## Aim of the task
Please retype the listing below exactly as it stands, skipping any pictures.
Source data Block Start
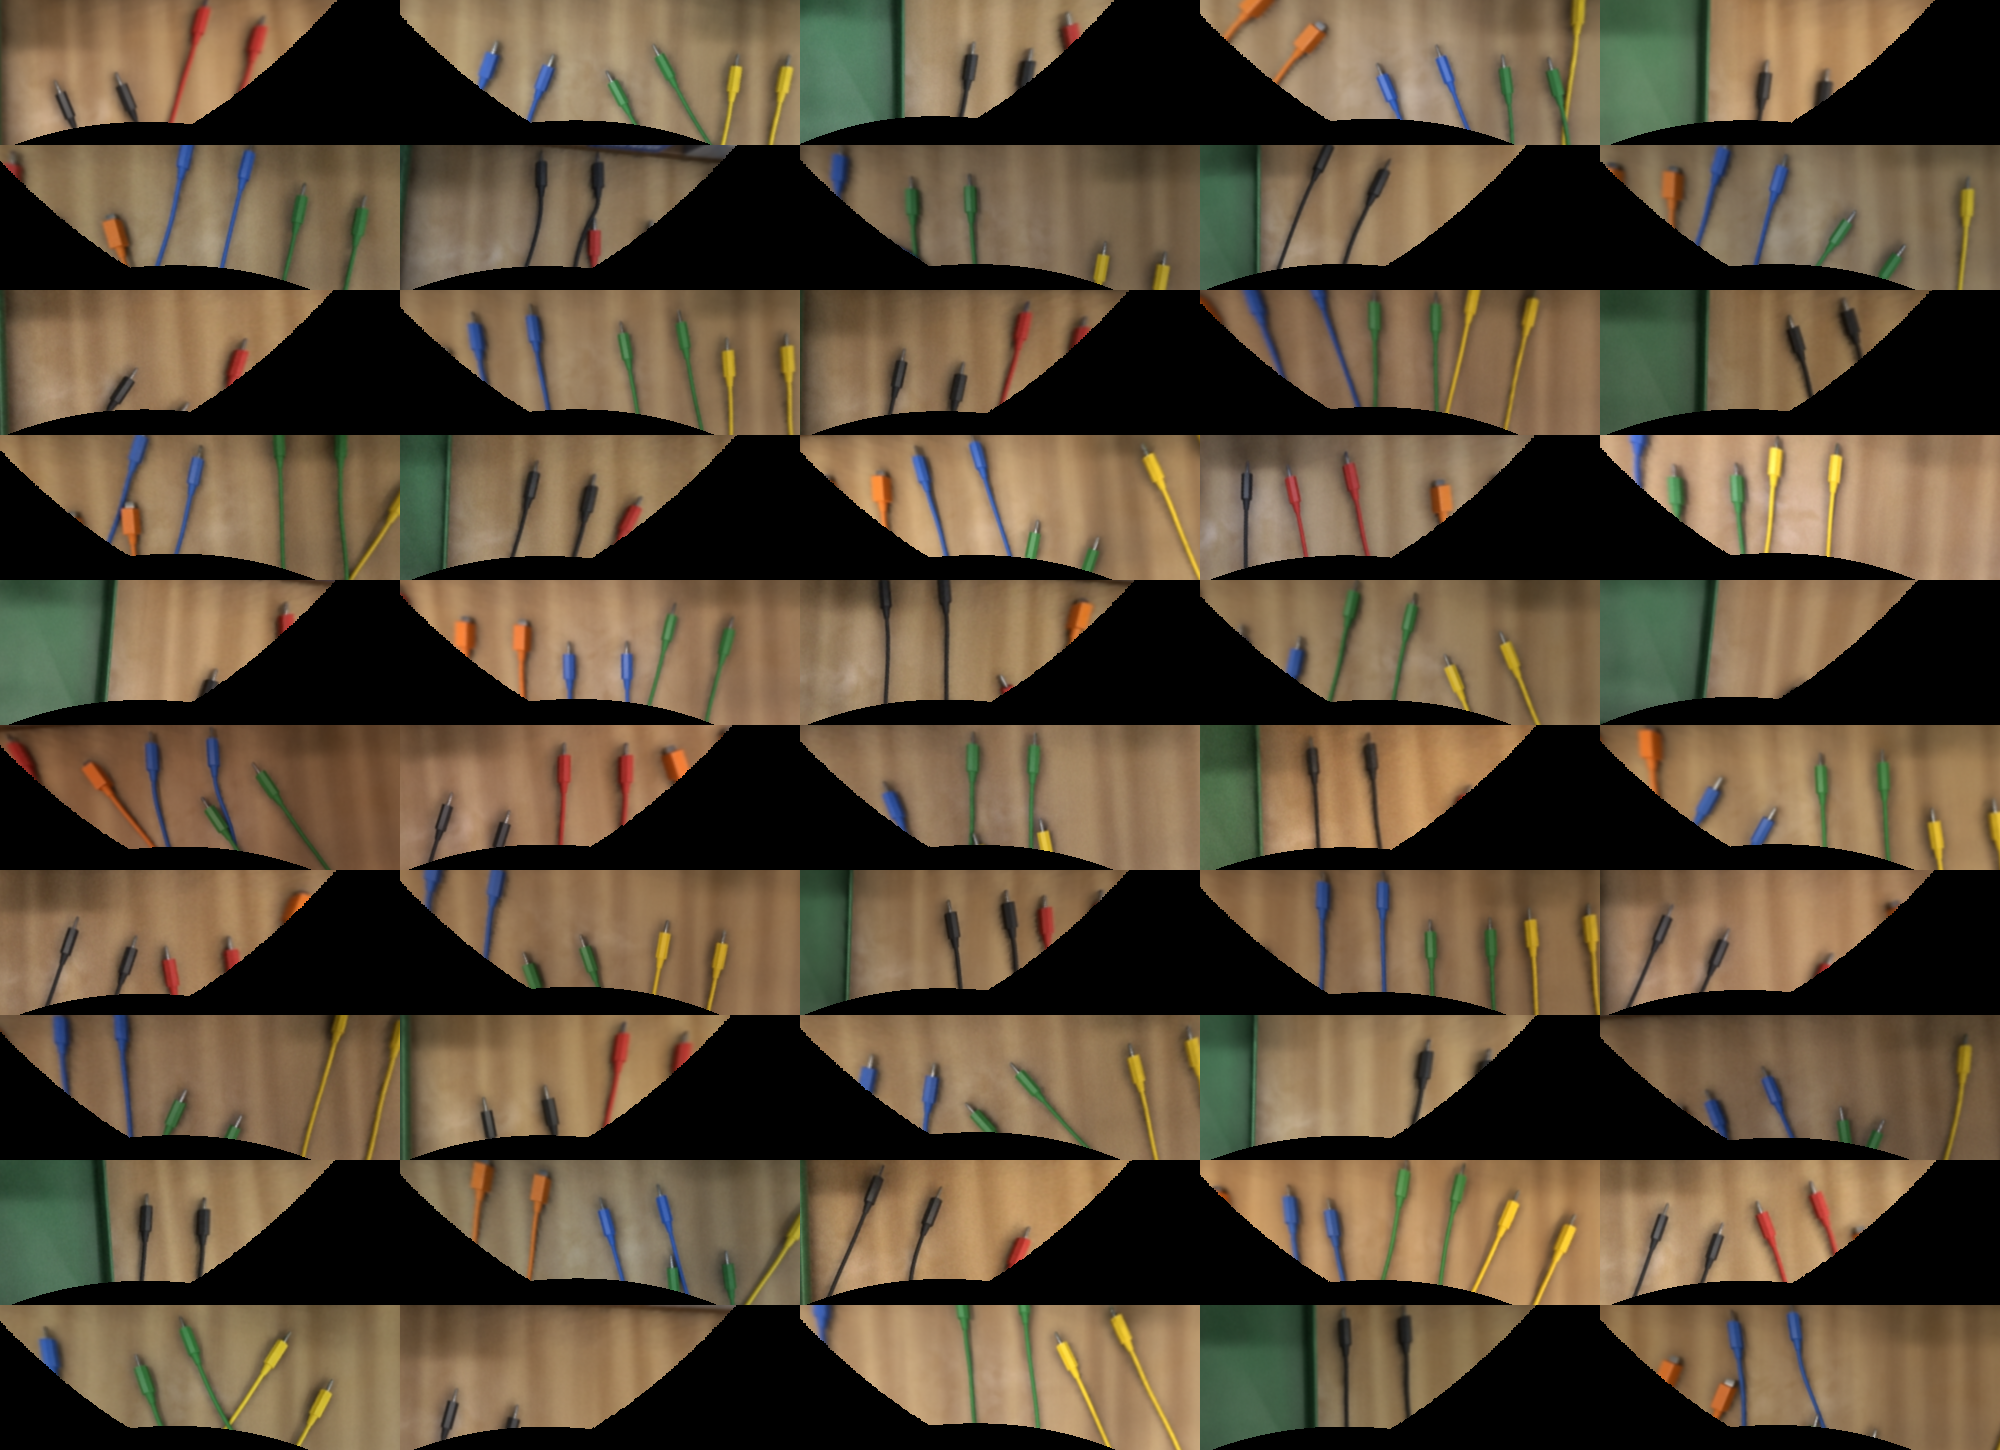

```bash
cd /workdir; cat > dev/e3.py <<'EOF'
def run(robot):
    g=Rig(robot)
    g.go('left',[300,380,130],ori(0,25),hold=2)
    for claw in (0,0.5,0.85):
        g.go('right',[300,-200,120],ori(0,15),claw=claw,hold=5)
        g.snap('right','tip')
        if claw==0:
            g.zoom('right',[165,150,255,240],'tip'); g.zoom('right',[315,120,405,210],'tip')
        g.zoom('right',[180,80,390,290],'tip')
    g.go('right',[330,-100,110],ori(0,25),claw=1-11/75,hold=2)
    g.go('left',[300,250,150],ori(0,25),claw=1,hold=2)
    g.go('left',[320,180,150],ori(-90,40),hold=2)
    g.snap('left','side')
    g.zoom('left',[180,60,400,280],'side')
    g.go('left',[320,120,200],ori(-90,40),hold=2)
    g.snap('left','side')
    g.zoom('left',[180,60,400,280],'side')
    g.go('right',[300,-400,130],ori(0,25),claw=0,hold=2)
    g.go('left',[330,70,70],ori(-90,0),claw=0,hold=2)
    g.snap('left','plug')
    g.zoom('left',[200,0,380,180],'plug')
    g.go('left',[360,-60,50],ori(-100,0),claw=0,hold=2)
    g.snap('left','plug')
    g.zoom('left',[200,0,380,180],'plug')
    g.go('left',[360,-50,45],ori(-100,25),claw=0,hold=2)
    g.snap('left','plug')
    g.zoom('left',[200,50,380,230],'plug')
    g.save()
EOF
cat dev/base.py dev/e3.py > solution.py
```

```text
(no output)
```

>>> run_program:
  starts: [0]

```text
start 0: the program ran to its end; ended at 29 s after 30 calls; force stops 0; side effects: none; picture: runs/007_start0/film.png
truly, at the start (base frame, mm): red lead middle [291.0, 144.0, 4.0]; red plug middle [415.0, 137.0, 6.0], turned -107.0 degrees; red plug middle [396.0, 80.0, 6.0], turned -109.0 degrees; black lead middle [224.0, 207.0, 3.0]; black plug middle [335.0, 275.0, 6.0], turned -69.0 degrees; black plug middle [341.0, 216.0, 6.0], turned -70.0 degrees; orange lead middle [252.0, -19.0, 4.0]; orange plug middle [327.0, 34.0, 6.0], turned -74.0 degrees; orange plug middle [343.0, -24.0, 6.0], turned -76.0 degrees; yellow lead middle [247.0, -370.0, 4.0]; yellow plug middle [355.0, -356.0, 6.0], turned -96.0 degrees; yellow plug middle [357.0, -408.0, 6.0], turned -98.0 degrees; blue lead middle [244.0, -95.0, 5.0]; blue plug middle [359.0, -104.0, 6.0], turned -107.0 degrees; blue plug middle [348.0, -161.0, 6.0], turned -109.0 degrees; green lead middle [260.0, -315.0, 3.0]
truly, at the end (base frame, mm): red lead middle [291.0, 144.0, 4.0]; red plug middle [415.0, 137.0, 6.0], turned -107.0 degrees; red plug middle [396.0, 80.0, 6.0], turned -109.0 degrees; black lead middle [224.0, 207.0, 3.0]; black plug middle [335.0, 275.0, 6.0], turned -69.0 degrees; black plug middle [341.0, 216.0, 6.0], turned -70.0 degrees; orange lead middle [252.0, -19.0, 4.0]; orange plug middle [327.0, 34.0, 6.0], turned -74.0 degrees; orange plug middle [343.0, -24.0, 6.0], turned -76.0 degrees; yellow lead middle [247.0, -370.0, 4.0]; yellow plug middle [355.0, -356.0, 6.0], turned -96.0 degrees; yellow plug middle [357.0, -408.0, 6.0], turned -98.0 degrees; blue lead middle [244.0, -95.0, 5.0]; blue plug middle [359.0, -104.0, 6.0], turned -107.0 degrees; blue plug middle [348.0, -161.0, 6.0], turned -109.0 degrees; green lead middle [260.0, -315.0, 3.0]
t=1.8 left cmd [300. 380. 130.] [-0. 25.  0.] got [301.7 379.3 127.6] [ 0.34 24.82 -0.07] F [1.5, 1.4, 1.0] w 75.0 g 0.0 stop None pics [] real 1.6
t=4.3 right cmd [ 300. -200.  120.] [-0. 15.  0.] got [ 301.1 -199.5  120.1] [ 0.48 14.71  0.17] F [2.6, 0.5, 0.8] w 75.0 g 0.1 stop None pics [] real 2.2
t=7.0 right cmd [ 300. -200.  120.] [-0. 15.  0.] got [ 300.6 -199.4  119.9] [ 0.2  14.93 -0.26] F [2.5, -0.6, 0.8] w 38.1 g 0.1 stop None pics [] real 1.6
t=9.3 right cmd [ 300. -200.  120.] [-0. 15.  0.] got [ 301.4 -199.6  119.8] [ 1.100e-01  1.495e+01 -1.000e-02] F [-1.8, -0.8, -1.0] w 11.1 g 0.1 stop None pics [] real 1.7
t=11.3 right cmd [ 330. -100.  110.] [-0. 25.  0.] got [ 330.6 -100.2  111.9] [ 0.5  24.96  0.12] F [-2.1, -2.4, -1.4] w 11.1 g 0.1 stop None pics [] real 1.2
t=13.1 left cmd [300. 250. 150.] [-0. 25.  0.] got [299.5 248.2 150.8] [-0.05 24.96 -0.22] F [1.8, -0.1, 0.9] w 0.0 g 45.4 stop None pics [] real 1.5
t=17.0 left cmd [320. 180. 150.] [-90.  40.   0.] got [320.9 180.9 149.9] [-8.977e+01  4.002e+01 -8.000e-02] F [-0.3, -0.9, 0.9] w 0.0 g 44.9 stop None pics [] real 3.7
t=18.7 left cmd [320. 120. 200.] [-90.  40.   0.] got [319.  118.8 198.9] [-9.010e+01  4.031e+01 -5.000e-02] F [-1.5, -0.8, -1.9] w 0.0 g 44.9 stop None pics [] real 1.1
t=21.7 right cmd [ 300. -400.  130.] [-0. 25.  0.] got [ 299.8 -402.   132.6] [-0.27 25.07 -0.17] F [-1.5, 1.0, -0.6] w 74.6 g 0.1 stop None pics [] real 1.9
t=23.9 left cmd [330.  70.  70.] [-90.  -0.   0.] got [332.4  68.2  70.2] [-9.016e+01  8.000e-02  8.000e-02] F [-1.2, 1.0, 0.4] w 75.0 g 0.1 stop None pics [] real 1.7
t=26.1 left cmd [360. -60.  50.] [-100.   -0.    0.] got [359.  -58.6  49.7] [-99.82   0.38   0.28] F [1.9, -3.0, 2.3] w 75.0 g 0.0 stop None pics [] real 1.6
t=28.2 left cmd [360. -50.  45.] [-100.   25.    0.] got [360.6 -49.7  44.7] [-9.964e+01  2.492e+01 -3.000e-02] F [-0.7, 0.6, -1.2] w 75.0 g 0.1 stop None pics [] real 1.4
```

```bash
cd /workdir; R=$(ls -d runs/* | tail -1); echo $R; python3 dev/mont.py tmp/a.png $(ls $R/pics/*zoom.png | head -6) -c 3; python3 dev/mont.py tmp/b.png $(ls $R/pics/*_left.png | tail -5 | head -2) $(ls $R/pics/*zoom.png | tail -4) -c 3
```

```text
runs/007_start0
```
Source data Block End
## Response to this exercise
```bash
cd /workdir; cat > dev/e3.py <<'EOF'
def run(robot):
    g=Rig(robot)
    g.go('left',[300,380,130],ori(0,25),hold=2)
    for claw in (0,0.5,0.85):
        g.go('right',[300,-200,120],ori(0,15),claw=claw,hold=5)
        g.snap('right','tip')
        if claw==0:
            g.zoom('right',[165,150,255,240],'tip'); g.zoom('right',[315,120,405,210],'tip')
        g.zoom('right',[180,80,390,290],'tip')
    g.go('right',[330,-100,110],ori(0,25),claw=1-11/75,hold=2)
    g.go('left',[300,250,150],ori(0,25),claw=1,hold=2)
    g.go('left',[320,180,150],ori(-90,40),hold=2)
    g.snap('left','side')
    g.zoom('left',[180,60,400,280],'side')
    g.go('left',[320,120,200],ori(-90,40),hold=2)
    g.snap('left','side')
    g.zoom('left',[180,60,400,280],'side')
    g.go('right',[300,-400,130],ori(0,25),claw=0,hold=2)
    g.go('left',[330,70,70],ori(-90,0),claw=0,hold=2)
    g.snap('left','plug')
    g.zoom('left',[200,0,380,180],'plug')
    g.go('left',[360,-60,50],ori(-100,0),claw=0,hold=2)
    g.snap('left','plug')
    g.zoom('left',[200,0,380,180],'plug')
    g.go('left',[360,-50,45],ori(-100,25),claw=0,hold=2)
    g.snap('left','plug')
    g.zoom('left',[200,50,380,230],'plug')
    g.save()
EOF
cat dev/base.py dev/e3.py > solution.py
```

```text
(no output)
```

>>> run_program:
  starts: [0]

```text
start 0: the program ran to its end; ended at 29 s after 30 calls; force stops 0; side effects: none; picture: runs/007_start0/film.png
truly, at the start (base frame, mm): red lead middle [291.0, 144.0, 4.0]; red plug middle [415.0, 137.0, 6.0], turned -107.0 degrees; red plug middle [396.0, 80.0, 6.0], turned -109.0 degrees; black lead middle [224.0, 207.0, 3.0]; black plug middle [335.0, 275.0, 6.0], turned -69.0 degrees; black plug middle [341.0, 216.0, 6.0], turned -70.0 degrees; orange lead middle [252.0, -19.0, 4.0]; orange plug middle [327.0, 34.0, 6.0], turned -74.0 degrees; orange plug middle [343.0, -24.0, 6.0], turned -76.0 degrees; yellow lead middle [247.0, -370.0, 4.0]; yellow plug middle [355.0, -356.0, 6.0], turned -96.0 degrees; yellow plug middle [357.0, -408.0, 6.0], turned -98.0 degrees; blue lead middle [244.0, -95.0, 5.0]; blue plug middle [359.0, -104.0, 6.0], turned -107.0 degrees; blue plug middle [348.0, -161.0, 6.0], turned -109.0 degrees; green lead middle [260.0, -315.0, 3.0]
truly, at the end (base frame, mm): red lead middle [291.0, 144.0, 4.0]; red plug middle [415.0, 137.0, 6.0], turned -107.0 degrees; red plug middle [396.0, 80.0, 6.0], turned -109.0 degrees; black lead middle [224.0, 207.0, 3.0]; black plug middle [335.0, 275.0, 6.0], turned -69.0 degrees; black plug middle [341.0, 216.0, 6.0], turned -70.0 degrees; orange lead middle [252.0, -19.0, 4.0]; orange plug middle [327.0, 34.0, 6.0], turned -74.0 degrees; orange plug middle [343.0, -24.0, 6.0], turned -76.0 degrees; yellow lead middle [247.0, -370.0, 4.0]; yellow plug middle [355.0, -356.0, 6.0], turned -96.0 degrees; yellow plug middle [357.0, -408.0, 6.0], turned -98.0 degrees; blue lead middle [244.0, -95.0, 5.0]; blue plug middle [359.0, -104.0, 6.0], turned -107.0 degrees; blue plug middle [348.0, -161.0, 6.0], turned -109.0 degrees; green lead middle [260.0, -315.0, 3.0]
t=1.8 left cmd [300. 380. 130.] [-0. 25.  0.] got [301.7 379.3 127.6] [ 0.34 24.82 -0.07] F [1.5, 1.4, 1.0] w 75.0 g 0.0 stop None pics [] real 1.6
t=4.3 right cmd [ 300. -200.  120.] [-0. 15.  0.] got [ 301.1 -199.5  120.1] [ 0.48 14.71  0.17] F [2.6, 0.5, 0.8] w 75.0 g 0.1 stop None pics [] real 2.2
t=7.0 right cmd [ 300. -200.  120.] [-0. 15.  0.] got [ 300.6 -199.4  119.9] [ 0.2  14.93 -0.26] F [2.5, -0.6, 0.8] w 38.1 g 0.1 stop None pics [] real 1.6
t=9.3 right cmd [ 300. -200.  120.] [-0. 15.  0.] got [ 301.4 -199.6  119.8] [ 1.100e-01  1.495e+01 -1.000e-02] F [-1.8, -0.8, -1.0] w 11.1 g 0.1 stop None pics [] real 1.7
t=11.3 right cmd [ 330. -100.  110.] [-0. 25.  0.] got [ 330.6 -100.2  111.9] [ 0.5  24.96  0.12] F [-2.1, -2.4, -1.4] w 11.1 g 0.1 stop None pics [] real 1.2
t=13.1 left cmd [300. 250. 150.] [-0. 25.  0.] got [299.5 248.2 150.8] [-0.05 24.96 -0.22] F [1.8, -0.1, 0.9] w 0.0 g 45.4 stop None pics [] real 1.5
t=17.0 left cmd [320. 180. 150.] [-90.  40.   0.] got [320.9 180.9 149.9] [-8.977e+01  4.002e+01 -8.000e-02] F [-0.3, -0.9, 0.9] w 0.0 g 44.9 stop None pics [] real 3.7
t=18.7 left cmd [320. 120. 200.] [-90.  40.   0.] got [319.  118.8 198.9] [-9.010e+01  4.031e+01 -5.000e-02] F [-1.5, -0.8, -1.9] w 0.0 g 44.9 stop None pics [] real 1.1
t=21.7 right cmd [ 300. -400.  130.] [-0. 25.  0.] got [ 299.8 -402.   132.6] [-0.27 25.07 -0.17] F [-1.5, 1.0, -0.6] w 74.6 g 0.1 stop None pics [] real 1.9
t=23.9 left cmd [330.  70.  70.] [-90.  -0.   0.] got [332.4  68.2  70.2] [-9.016e+01  8.000e-02  8.000e-02] F [-1.2, 1.0, 0.4] w 75.0 g 0.1 stop None pics [] real 1.7
t=26.1 left cmd [360. -60.  50.] [-100.   -0.    0.] got [359.  -58.6  49.7] [-99.82   0.38   0.28] F [1.9, -3.0, 2.3] w 75.0 g 0.0 stop None pics [] real 1.6
t=28.2 left cmd [360. -50.  45.] [-100.   25.    0.] got [360.6 -49.7  44.7] [-9.964e+01  2.492e+01 -3.000e-02] F [-0.7, 0.6, -1.2] w 75.0 g 0.1 stop None pics [] real 1.4
```

```bash
cd /workdir; R=$(ls -d runs/* | tail -1); echo $R; python3 dev/mont.py tmp/a.png $(ls $R/pics/*zoom.png | head -6) -c 3; python3 dev/mont.py tmp/b.png $(ls $R/pics/*_left.png | tail -5 | head -2) $(ls $R/pics/*zoom.png | tail -4) -c 3
```

```text
runs/007_start0
```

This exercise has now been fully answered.